The Epoch Times' disinformation lands unbidden in voters' mailboxes
Voters in communities across the South have recently found in their mailboxes unsolicited print copies of The Epoch Times, a controversial pro-Trump, anti-Chinese government news outlet that traffics in conspiracy theories and other forms of disinformation.
This reporter received one at her home in Raleigh, North Carolina. Facing South has also been in contact with two people in small Western North Carolina towns who received them, as well as residents of Atlanta and Fairfax County, Virginia. All of the recipients are either registered Democrats or unaffiliated. An inquiry made to The Epoch Times for more details about the mailings and their targets went unanswered.
The U.S. edition this reporter received, dated Sept. 7-13, has in its 24 pages stories claiming inaccurately that climate change is "based on false narratives," that vaccines lead to more severe COVID-19 infections, that Arizona counted thousands of invalid ballots in the 2020 presidential election, and that the Inflation Reduction Act recently passed by Congress and signed into law by President Biden will triple the number of IRS audits targeting low-income Americans — a claim that's been debunked by professional fact checkers. It also offers an opinion piece by serial conspiracy theorist Dinesh D'Souza promoting his own repeatedly debunked "2000 Mules" documentary alleging that unnamed nonprofits paid Democratic Party associates to illegally collect and deposit ballots into drop boxes in swing states during the 2020 election.
"We mailed you this copy to break through suppression by Big Tech," says the promotional banner at the top of the paper.

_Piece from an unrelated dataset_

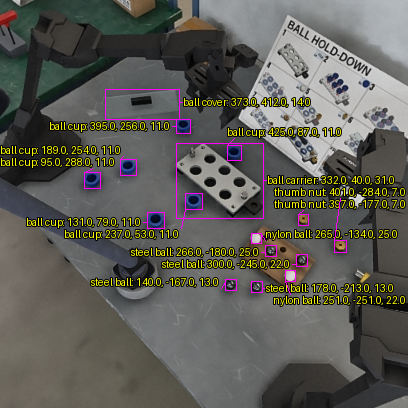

In 2019, Facebook banned The Epoch Times from advertising after the outlet broke the platform's political transparency rules by publishing pro-Trump subscription ads through so-called "sock puppet" pages used to hide who controls them. A 2019 NBC News investigation found the outlet spent more than $1.5 million on some 11,000 pro-Trump Facebook ads over six months — more than any organization besides the Trump campaign. That same year, the fact-checking website Snopes.com reported close ties between The The Epoch Times and a network of Facebook pages and groups that shared pro-Trump views and conspiracy theories including QAnon, a far-right cult-like movement that promotes Trump as a political savior come to rescue the U.S. from a cabal of cannibalistic child sex traffickers.
In addition, The Epoch Times and its New Tang Dynasty Television affiliate used a network of associated YouTube channels to promote "Stop the Steal" events and election misinformation prior to the Jan. 6 insurrection at the U.S. Capitol, and they have since downplayed the riots, as Media Matters reported. The Epoch Times remains a presence on those social media platforms today, but it has shifted most of its advertising spending to YouTube, according to a Media Matters analysis reported by The Guardian.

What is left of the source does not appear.